In all sorts of ways, we allow institutions and officials to abuse our patience, our trust and our tolerance. We allow it in lots of small ways, conceding our rights to be treated with respect until the system is confident that it can take us for granted. And then we wonder why it does just that.
But at the heart of this entire affair and the extraordinary publicity is just one man, Alan Bates – and his wife. They refused to allow the Post Office to beat them and, in standing their ground, enabled others to join them and mount a cohesive campaign. We need more people like Alan Bates and his wife, people who in big ways and small ways simply refuse to accept what the system thinks it can get away with.
That is not to say, though, that we have an easy task – far from it. The system is built on lies, half-truths, spin and self-deception. We are told, for instance, that the creator of the Horizon software, the multinational conglomerate Fujitsu, has made an apology for its part in the Horizon affair.
If it has made any form of apology, it is not to be seen on its website, but what we do see is a corporate statement on its “social responsibility”. This, it says …
… is part of the Fujitsu Way and part of our company DNA. It means more than simply delivering outstanding results for our customers.
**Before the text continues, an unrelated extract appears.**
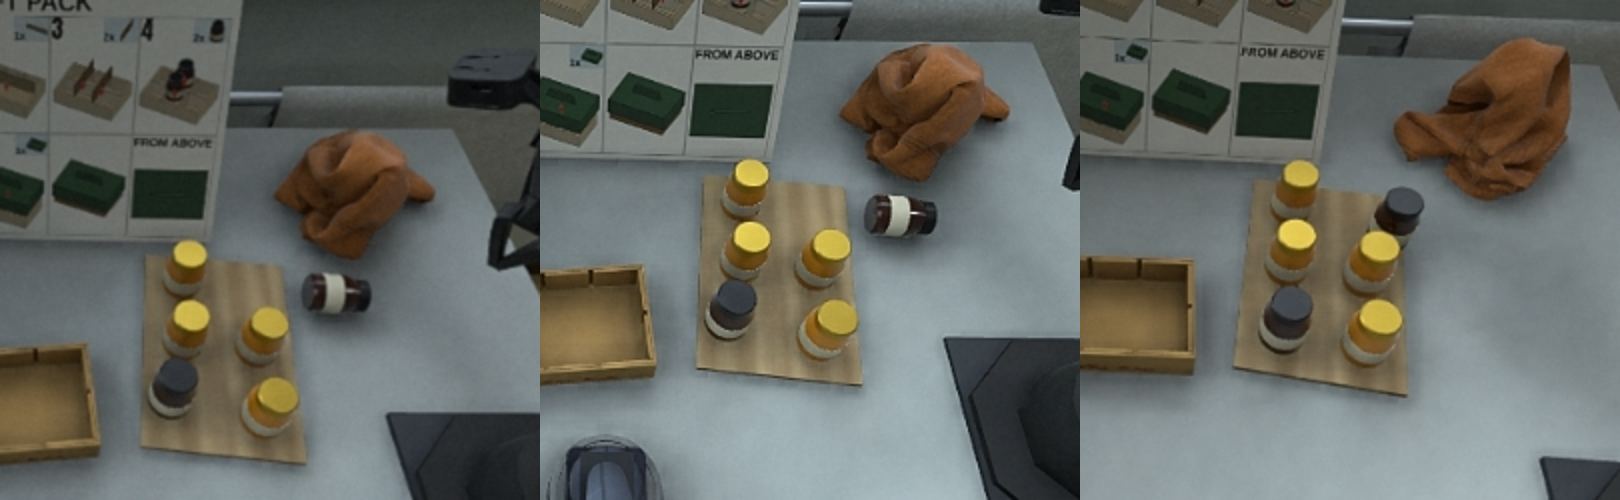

It means looking after and respecting our people and our suppliers, and supporting the wider communities within which we operate. It is genuine and longstanding, and our practice has been recognised and applauded externally in many benchmarks and indices.
It is this sort of delusional corporate bullshit that allows companies such as Fujitsu to screw people into the ground while convincing themselves that, by making grotesque profits on the back of human misery, they are a force for good.
This comes over in spades on its Twitter account where the company claims to be “Building new possibilities by connecting people, technology and ideas, creating a more sustainable world where anyone can advance their dreams”.
Yet, with no recognition of its part in the Horizon affair on its website, it still has this self-congratulatory case study posted and, elsewhere on its site it tells us its 7,000 employees in the UK “are passionate about delivering excellent service to our customers every day”.
Not only this, it boasts, “our people live and breathe our global purpose to make the world more sustainable by building trust in society through innovation”. That, it gloats, is “about seeing the value technology can create for customers today and in the future – and making it real”.
What is has made real is a living hell for thousands of people caught up in the nightmare of its shoddy work and its attempts, alongside the Post Office, to cover up its failures. Hell is not enough for this company, or those who worked alongside it, and those who should have but failed to bring the nightmare speedily to an end.
But the only way this sort of thing will stop being repeated is when we decide, by our actions, to end it – an end to our tolerance of being abused by the “system”.